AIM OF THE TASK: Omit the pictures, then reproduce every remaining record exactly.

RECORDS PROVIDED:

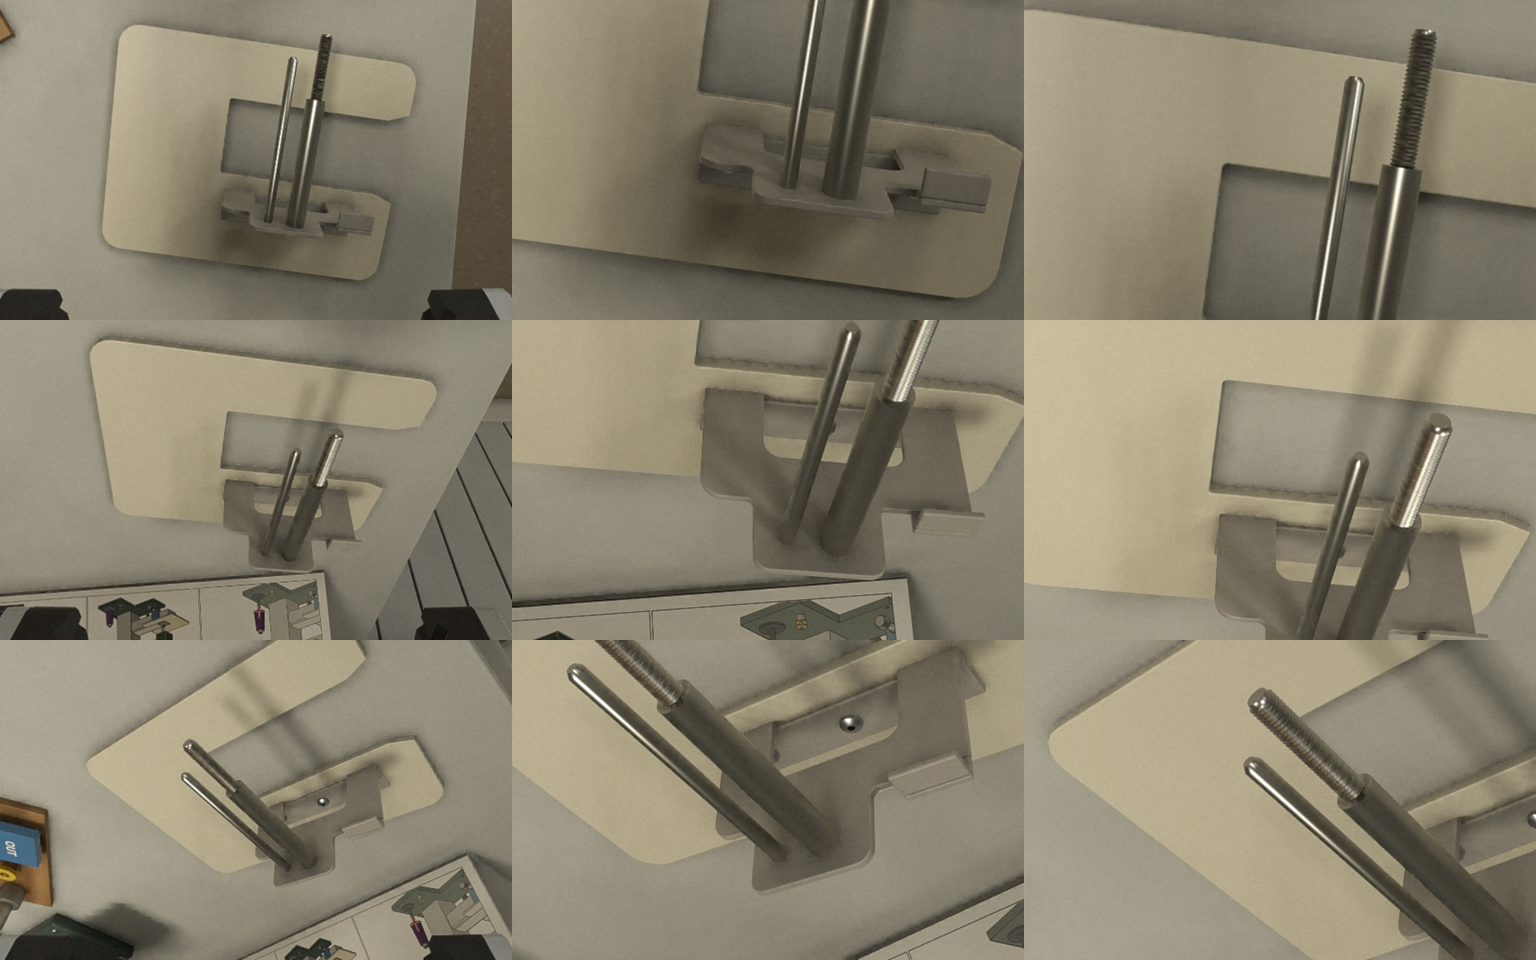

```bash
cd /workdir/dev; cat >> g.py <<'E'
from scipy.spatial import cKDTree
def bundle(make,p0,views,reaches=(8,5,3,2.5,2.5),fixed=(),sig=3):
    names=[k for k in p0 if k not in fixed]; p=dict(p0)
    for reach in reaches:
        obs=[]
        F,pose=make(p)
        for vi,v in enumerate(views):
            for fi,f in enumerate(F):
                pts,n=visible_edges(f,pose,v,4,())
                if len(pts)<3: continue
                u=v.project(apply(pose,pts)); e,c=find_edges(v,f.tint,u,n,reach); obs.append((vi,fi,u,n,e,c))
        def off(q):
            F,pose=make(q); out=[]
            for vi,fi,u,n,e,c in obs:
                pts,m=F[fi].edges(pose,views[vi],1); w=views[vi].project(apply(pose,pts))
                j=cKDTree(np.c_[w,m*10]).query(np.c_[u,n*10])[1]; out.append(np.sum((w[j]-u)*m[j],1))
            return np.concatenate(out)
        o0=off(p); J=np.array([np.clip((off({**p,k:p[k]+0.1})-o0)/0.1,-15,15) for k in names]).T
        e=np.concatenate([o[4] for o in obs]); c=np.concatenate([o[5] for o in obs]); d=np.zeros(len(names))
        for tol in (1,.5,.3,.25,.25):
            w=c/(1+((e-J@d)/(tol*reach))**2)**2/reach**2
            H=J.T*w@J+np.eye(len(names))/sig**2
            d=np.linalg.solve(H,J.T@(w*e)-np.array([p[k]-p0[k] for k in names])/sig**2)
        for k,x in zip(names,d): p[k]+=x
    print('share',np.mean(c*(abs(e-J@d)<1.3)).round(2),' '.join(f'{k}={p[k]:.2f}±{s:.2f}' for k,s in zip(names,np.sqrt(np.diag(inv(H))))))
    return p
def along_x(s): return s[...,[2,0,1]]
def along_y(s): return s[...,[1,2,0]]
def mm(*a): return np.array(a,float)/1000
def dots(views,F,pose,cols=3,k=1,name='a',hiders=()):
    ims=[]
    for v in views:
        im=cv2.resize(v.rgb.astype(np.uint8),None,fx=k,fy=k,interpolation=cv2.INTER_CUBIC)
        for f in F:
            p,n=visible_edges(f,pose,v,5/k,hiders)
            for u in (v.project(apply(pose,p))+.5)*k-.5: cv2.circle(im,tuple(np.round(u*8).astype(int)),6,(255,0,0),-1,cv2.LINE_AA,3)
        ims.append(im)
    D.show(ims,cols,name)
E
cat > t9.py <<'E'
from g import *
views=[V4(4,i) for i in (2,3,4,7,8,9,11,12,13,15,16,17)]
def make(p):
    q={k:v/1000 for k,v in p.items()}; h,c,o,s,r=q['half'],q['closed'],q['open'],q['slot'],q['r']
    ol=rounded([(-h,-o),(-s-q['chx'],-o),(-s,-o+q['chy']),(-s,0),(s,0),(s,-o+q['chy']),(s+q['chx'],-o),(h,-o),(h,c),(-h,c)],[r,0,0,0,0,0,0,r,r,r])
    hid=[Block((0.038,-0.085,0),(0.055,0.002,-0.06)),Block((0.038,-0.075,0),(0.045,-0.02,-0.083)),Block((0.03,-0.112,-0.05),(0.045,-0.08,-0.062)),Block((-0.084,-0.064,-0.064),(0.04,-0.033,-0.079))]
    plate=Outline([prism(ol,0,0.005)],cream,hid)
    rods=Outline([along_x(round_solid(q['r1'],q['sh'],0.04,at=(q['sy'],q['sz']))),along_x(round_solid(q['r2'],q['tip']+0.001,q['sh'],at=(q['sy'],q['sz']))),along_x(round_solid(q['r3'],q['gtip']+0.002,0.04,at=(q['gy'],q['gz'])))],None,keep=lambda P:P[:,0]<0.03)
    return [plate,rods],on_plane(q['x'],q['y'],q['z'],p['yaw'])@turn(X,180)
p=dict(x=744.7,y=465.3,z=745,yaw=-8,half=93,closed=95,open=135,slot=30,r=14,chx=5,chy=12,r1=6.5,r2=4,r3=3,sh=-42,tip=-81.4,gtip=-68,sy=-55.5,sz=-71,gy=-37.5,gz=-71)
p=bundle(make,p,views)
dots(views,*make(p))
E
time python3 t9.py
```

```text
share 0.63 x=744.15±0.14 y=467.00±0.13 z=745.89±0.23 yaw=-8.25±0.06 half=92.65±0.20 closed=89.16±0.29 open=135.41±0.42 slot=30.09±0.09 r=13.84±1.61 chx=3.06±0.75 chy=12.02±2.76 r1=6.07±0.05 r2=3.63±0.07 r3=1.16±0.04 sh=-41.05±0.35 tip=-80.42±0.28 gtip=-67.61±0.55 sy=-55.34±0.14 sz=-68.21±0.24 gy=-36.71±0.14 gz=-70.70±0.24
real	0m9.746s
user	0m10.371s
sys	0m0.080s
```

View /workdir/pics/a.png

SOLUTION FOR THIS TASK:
```bash
cd /workdir/dev; cat >> g.py <<'E'
from scipy.spatial import cKDTree
def bundle(make,p0,views,reaches=(8,5,3,2.5,2.5),fixed=(),sig=3):
    names=[k for k in p0 if k not in fixed]; p=dict(p0)
    for reach in reaches:
        obs=[]
        F,pose=make(p)
        for vi,v in enumerate(views):
            for fi,f in enumerate(F):
                pts,n=visible_edges(f,pose,v,4,())
                if len(pts)<3: continue
                u=v.project(apply(pose,pts)); e,c=find_edges(v,f.tint,u,n,reach); obs.append((vi,fi,u,n,e,c))
        def off(q):
            F,pose=make(q); out=[]
            for vi,fi,u,n,e,c in obs:
                pts,m=F[fi].edges(pose,views[vi],1); w=views[vi].project(apply(pose,pts))
                j=cKDTree(np.c_[w,m*10]).query(np.c_[u,n*10])[1]; out.append(np.sum((w[j]-u)*m[j],1))
            return np.concatenate(out)
        o0=off(p); J=np.array([np.clip((off({**p,k:p[k]+0.1})-o0)/0.1,-15,15) for k in names]).T
        e=np.concatenate([o[4] for o in obs]); c=np.concatenate([o[5] for o in obs]); d=np.zeros(len(names))
        for tol in (1,.5,.3,.25,.25):
            w=c/(1+((e-J@d)/(tol*reach))**2)**2/reach**2
            H=J.T*w@J+np.eye(len(names))/sig**2
            d=np.linalg.solve(H,J.T@(w*e)-np.array([p[k]-p0[k] for k in names])/sig**2)
        for k,x in zip(names,d): p[k]+=x
    print('share',np.mean(c*(abs(e-J@d)<1.3)).round(2),' '.join(f'{k}={p[k]:.2f}±{s:.2f}' for k,s in zip(names,np.sqrt(np.diag(inv(H))))))
    return p
def along_x(s): return s[...,[2,0,1]]
def along_y(s): return s[...,[1,2,0]]
def mm(*a): return np.array(a,float)/1000
def dots(views,F,pose,cols=3,k=1,name='a',hiders=()):
    ims=[]
    for v in views:
        im=cv2.resize(v.rgb.astype(np.uint8),None,fx=k,fy=k,interpolation=cv2.INTER_CUBIC)
        for f in F:
            p,n=visible_edges(f,pose,v,5/k,hiders)
            for u in (v.project(apply(pose,p))+.5)*k-.5: cv2.circle(im,tuple(np.round(u*8).astype(int)),6,(255,0,0),-1,cv2.LINE_AA,3)
        ims.append(im)
    D.show(ims,cols,name)
E
cat > t9.py <<'E'
from g import *
views=[V4(4,i) for i in (2,3,4,7,8,9,11,12,13,15,16,17)]
def make(p):
    q={k:v/1000 for k,v in p.items()}; h,c,o,s,r=q['half'],q['closed'],q['open'],q['slot'],q['r']
    ol=rounded([(-h,-o),(-s-q['chx'],-o),(-s,-o+q['chy']),(-s,0),(s,0),(s,-o+q['chy']),(s+q['chx'],-o),(h,-o),(h,c),(-h,c)],[r,0,0,0,0,0,0,r,r,r])
    hid=[Block((0.038,-0.085,0),(0.055,0.002,-0.06)),Block((0.038,-0.075,0),(0.045,-0.02,-0.083)),Block((0.03,-0.112,-0.05),(0.045,-0.08,-0.062)),Block((-0.084,-0.064,-0.064),(0.04,-0.033,-0.079))]
    plate=Outline([prism(ol,0,0.005)],cream,hid)
    rods=Outline([along_x(round_solid(q['r1'],q['sh'],0.04,at=(q['sy'],q['sz']))),along_x(round_solid(q['r2'],q['tip']+0.001,q['sh'],at=(q['sy'],q['sz']))),along_x(round_solid(q['r3'],q['gtip']+0.002,0.04,at=(q['gy'],q['gz'])))],None,keep=lambda P:P[:,0]<0.03)
    return [plate,rods],on_plane(q['x'],q['y'],q['z'],p['yaw'])@turn(X,180)
p=dict(x=744.7,y=465.3,z=745,yaw=-8,half=93,closed=95,open=135,slot=30,r=14,chx=5,chy=12,r1=6.5,r2=4,r3=3,sh=-42,tip=-81.4,gtip=-68,sy=-55.5,sz=-71,gy=-37.5,gz=-71)
p=bundle(make,p,views)
dots(views,*make(p))
E
time python3 t9.py
```

```text
share 0.63 x=744.15±0.14 y=467.00±0.13 z=745.89±0.23 yaw=-8.25±0.06 half=92.65±0.20 closed=89.16±0.29 open=135.41±0.42 slot=30.09±0.09 r=13.84±1.61 chx=3.06±0.75 chy=12.02±2.76 r1=6.07±0.05 r2=3.63±0.07 r3=1.16±0.04 sh=-41.05±0.35 tip=-80.42±0.28 gtip=-67.61±0.55 sy=-55.34±0.14 sz=-68.21±0.24 gy=-36.71±0.14 gz=-70.70±0.24
real	0m9.746s
user	0m10.371s
sys	0m0.080s
```

View /workdir/pics/a.png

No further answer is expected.